With inspiration from Al Gore, Bill McKibben, and others, this shift in mindset eventually resulted in my letting go of a 30-year practice as an independent coach and consultant on leadership in order to refocus on the existential threat of climate change. I began using my professional skills as coach and consultant for climate-change advocacy organizations, such as The Better Future Project. And I became actively involved in the Citizens’ Climate Lobby. But the biggest step toward activism came in response to a call I got in August 2015, from Paul Severance, the founder of a new organization: Elders Climate Action. He invited me to come to Washington, D.C. for “Grandparents Climate Action Day.” Who knew there was a “Grandparents Day”? There is—it’s the second Sunday of September. It was chosen as the date for lobbying members of Congress on climate change.

I was intrigued. To be sure, I was not a grandparent but I’m old enough to be one and who knows, perhaps one day you’ll make that happen!  In any case, I liked the idea of reframing “elderly” as “elder,” with connotations of the wisdom that can come with old age. And I liked appealing to legislators of both parties in terms of a common concern for succeeding generations, regardless of political orientation. So, I signed up and recruited a colleague to go with me, Rabbi Judy Weiss, the leader of the Boston Citizens’ Climate Change chapter.

It was a meaningful experience: I met my Senators—both Warren and Markey—and my representative: Joe Kennedy. More importantly, I had a chance to talk to conservative Republicans and try to understand their doubts about climate change. I felt like for the first time in my life I was truly exercising my rights as a citizen in a democracy. As a consequence, I decided to join the national leadership team of ECA. I also—and this was the really big move—resolved to found the first state chapter of ECA, inviting Judy to partner with me. Being able to count on a relationship with someone who had been a chapter leader of a similar organization was reassuring and very helpful.

Two years later, we’ve got a robust chapter in Mass, with growing membership and active involvement in the Mass Power Forward coalition. And we’ve now got five state chapters, with another two in the wings. Of course, it may well be too little and too late. That’s hard to know. But what I do know is that It’s acting on my convictions that counts, not the certainty of success.
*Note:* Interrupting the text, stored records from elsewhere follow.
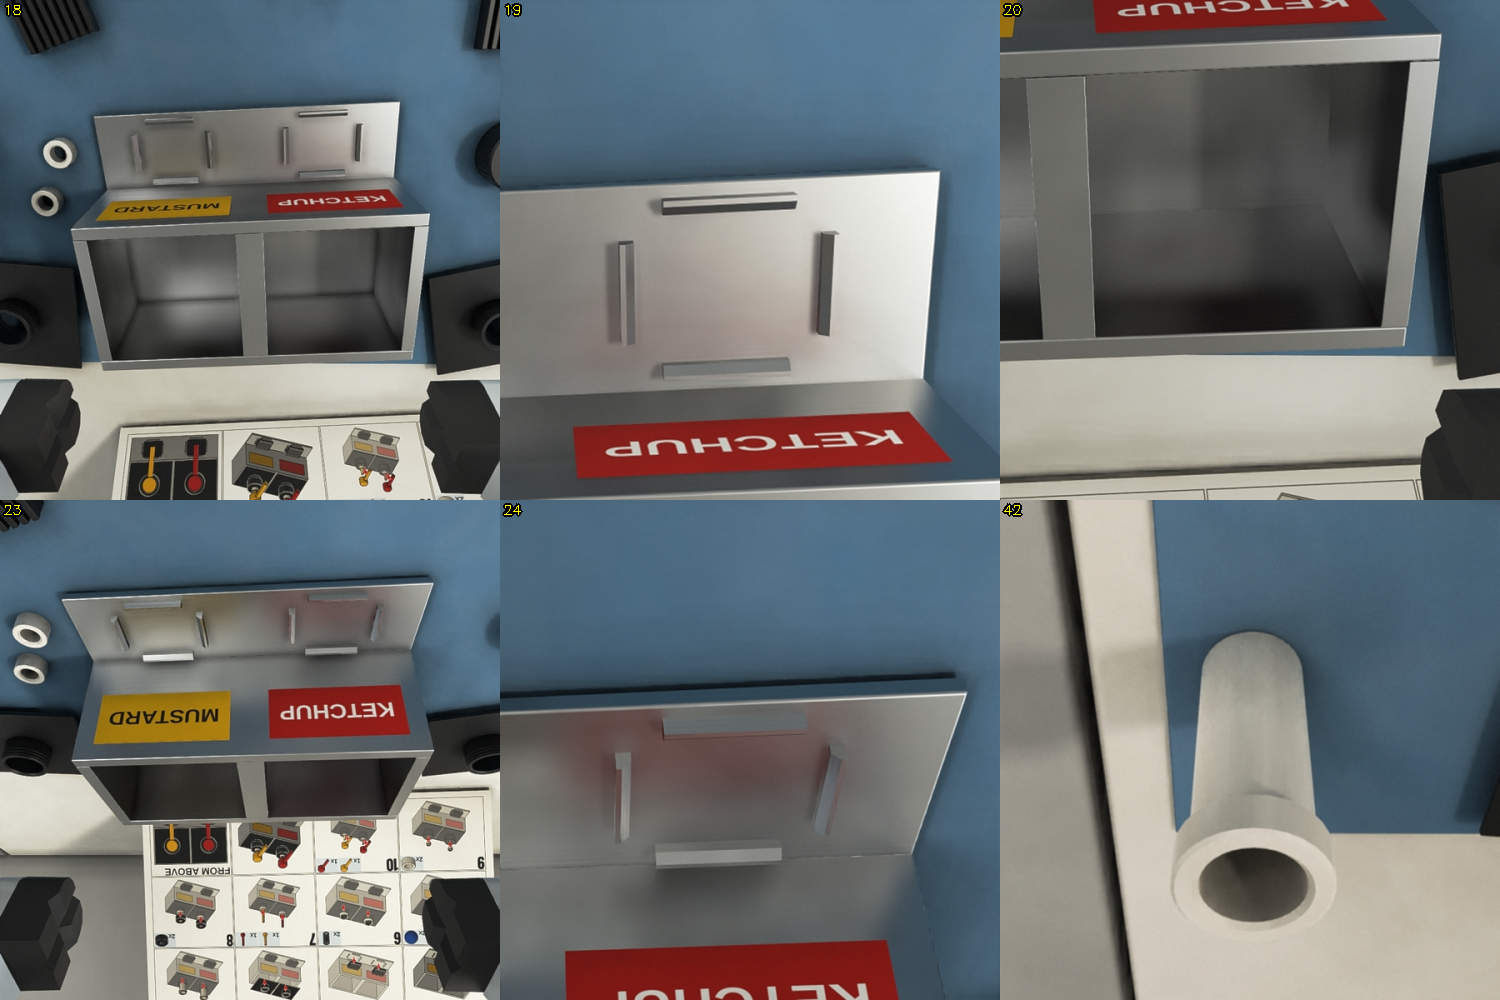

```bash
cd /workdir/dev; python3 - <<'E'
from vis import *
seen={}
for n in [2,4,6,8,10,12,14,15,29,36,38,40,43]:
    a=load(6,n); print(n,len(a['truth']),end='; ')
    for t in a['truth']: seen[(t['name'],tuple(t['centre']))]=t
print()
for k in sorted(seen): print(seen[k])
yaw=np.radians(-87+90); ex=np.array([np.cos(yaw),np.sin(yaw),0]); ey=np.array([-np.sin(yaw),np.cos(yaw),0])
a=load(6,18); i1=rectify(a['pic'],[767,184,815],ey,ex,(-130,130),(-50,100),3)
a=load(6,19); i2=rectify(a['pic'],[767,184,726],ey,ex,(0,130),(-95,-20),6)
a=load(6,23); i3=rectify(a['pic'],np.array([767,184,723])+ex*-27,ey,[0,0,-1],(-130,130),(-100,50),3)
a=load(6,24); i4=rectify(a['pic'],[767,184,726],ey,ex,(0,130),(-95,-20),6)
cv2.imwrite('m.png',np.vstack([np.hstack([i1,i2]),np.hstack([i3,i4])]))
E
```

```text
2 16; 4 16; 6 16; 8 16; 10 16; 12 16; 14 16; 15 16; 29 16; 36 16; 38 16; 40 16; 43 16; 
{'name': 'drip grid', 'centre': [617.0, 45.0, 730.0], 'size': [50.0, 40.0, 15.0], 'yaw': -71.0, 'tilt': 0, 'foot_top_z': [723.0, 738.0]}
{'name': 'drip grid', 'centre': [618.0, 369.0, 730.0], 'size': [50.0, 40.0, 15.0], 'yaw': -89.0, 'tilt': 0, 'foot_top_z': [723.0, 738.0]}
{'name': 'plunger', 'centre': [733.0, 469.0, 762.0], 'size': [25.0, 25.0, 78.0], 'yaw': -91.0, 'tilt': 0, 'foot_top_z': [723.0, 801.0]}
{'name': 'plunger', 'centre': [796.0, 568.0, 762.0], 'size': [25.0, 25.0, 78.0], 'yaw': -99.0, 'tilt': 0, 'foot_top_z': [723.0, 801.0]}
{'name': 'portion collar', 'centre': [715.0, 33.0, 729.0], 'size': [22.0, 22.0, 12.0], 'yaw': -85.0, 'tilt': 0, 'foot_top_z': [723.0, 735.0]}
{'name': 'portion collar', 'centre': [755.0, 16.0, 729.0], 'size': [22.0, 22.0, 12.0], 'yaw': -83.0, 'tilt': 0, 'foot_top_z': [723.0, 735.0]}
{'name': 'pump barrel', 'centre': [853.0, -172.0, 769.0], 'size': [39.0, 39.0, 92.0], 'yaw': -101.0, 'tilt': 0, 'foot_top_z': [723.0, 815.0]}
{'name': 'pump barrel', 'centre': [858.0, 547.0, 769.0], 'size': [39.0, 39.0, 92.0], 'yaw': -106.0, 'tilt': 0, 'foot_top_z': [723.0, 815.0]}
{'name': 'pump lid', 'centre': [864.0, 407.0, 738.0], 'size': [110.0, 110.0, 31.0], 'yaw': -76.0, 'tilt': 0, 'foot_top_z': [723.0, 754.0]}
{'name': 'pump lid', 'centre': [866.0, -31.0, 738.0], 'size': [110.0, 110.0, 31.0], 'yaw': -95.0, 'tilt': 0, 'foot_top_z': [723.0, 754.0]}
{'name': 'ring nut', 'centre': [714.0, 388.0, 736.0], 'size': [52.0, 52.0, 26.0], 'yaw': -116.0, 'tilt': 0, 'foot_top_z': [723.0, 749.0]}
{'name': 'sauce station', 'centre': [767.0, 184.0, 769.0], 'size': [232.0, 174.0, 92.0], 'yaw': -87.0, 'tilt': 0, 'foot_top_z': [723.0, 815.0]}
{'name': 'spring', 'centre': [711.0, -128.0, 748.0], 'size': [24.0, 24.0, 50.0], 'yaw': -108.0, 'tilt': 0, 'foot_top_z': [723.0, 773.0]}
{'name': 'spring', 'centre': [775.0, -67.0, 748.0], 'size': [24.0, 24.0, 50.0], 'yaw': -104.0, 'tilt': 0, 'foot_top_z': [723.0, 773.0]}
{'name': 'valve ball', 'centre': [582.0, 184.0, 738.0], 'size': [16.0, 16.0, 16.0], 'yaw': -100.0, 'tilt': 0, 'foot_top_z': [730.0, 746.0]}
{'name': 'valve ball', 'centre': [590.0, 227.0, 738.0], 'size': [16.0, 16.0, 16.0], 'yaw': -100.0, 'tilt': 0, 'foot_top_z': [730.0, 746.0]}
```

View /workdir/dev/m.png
These same two years have brought signs of hope. In 2014 the Pope published an encyclical on climate change, Laudato Si, which inspired me to go again to D.C. to hear his speech to Congress.  Then came the Paris Accord in 2016, in which nearly 200 nations acknowledged the climate threat and set goals to address it. The goals are insufficient, of course. And our current administration would even have us withdraw. But the handwriting is on the wall. There’s no stopping the momentum of renewable energy. And the many signs that climate change is here—the rising seas, drier droughts, raging wildfires, more intense storms—are increasingly hard to ignore. It’s a race against time. We just don’t know how much time we have.

In his letter from the Birmingham jail, Martin Luther King wrote: “In the end, we will remember not the words of our enemies, but the silence of our friends.”  There’s an analog today. Recent polls show that a solid majority of Americans believe that climate change is real and puts future generations at risk. And a slight majority believes that humans are the problem. Yet few put priority on this issue and hardly any make their views known to policymakers.

In Drew Dellinger’s poem, “Hieroglyphic Stairway,” a great-great-grandchild asks a dreamer, “What did you do when you knew?” In addition to—and more important than—all the above, what has most inspired me to act is wanting to be able to look you in the eye and say, “When I became aware of the existential threat of climate change, I did all I could.”  Despite my pessimism, I act in the hope it can make a difference for future generations and all the precious life on our fragile planet.